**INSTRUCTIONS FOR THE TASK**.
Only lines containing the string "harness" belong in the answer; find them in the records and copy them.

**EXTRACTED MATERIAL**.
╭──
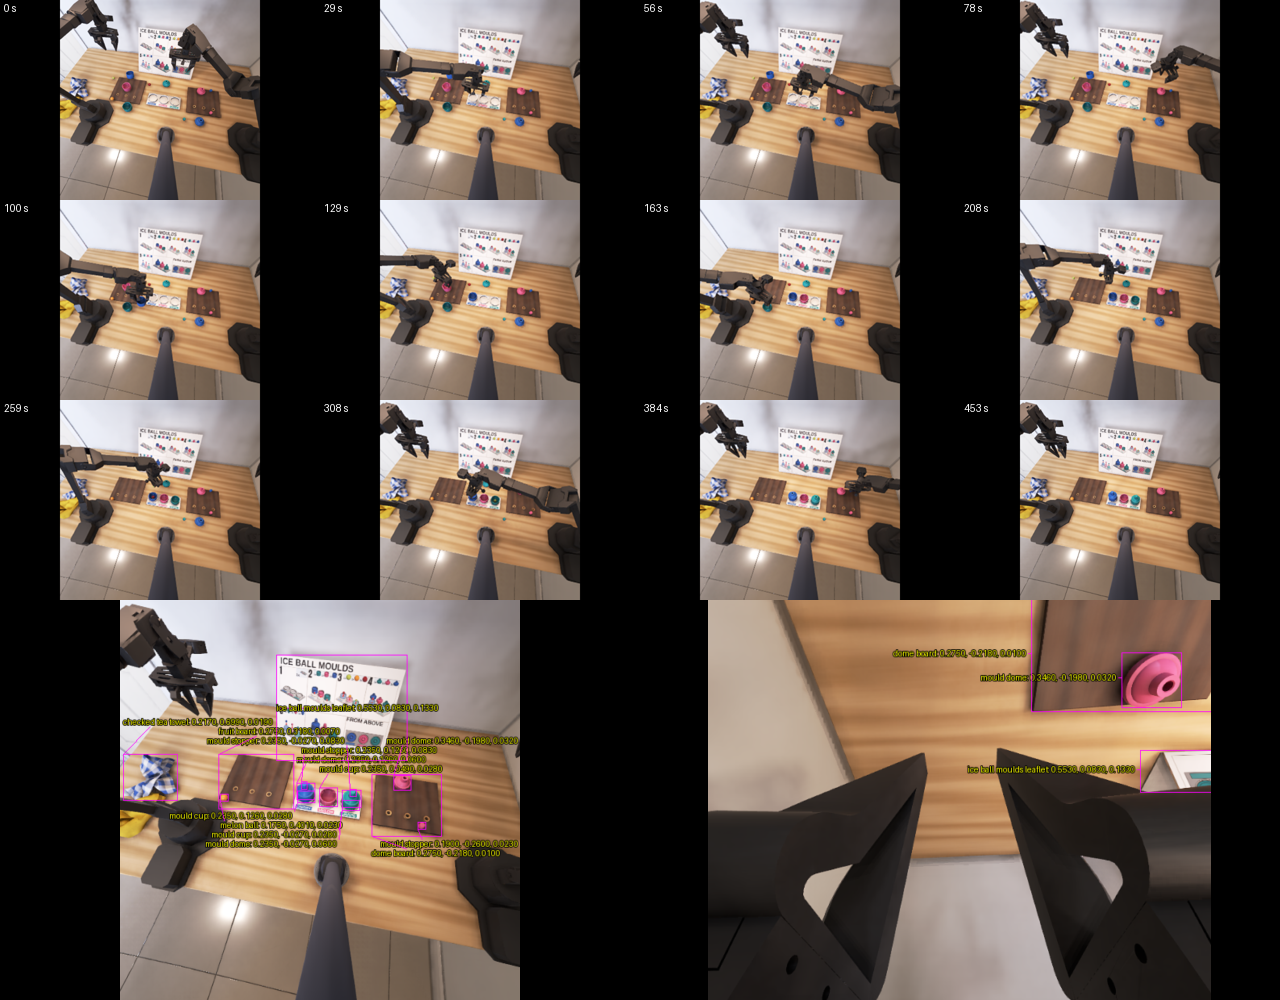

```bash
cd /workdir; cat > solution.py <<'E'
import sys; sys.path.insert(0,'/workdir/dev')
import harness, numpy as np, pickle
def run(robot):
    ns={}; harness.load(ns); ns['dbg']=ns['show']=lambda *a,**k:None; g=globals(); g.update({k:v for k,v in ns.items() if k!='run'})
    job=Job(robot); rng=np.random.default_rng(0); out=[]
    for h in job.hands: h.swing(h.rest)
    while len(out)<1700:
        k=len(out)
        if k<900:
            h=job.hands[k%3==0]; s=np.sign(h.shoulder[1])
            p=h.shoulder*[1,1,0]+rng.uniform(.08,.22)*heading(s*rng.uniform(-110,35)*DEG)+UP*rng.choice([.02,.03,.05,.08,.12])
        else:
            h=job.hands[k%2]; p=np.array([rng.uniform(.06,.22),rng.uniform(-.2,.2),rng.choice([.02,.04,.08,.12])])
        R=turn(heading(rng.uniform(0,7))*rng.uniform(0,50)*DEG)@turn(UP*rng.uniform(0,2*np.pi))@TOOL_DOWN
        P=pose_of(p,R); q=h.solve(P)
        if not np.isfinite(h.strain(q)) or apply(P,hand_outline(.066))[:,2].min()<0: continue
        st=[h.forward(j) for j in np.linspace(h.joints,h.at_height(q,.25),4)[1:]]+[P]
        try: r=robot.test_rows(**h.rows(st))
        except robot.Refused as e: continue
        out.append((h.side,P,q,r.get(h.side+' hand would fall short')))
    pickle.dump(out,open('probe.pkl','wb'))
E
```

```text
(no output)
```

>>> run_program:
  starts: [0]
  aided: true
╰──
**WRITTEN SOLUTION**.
import harness, numpy as np, pickle
    ns={}; harness.load(ns); ns['dbg']=ns['show']=lambda *a,**k:None; g=globals(); g.update({k:v for k,v in ns.items() if k!='run'})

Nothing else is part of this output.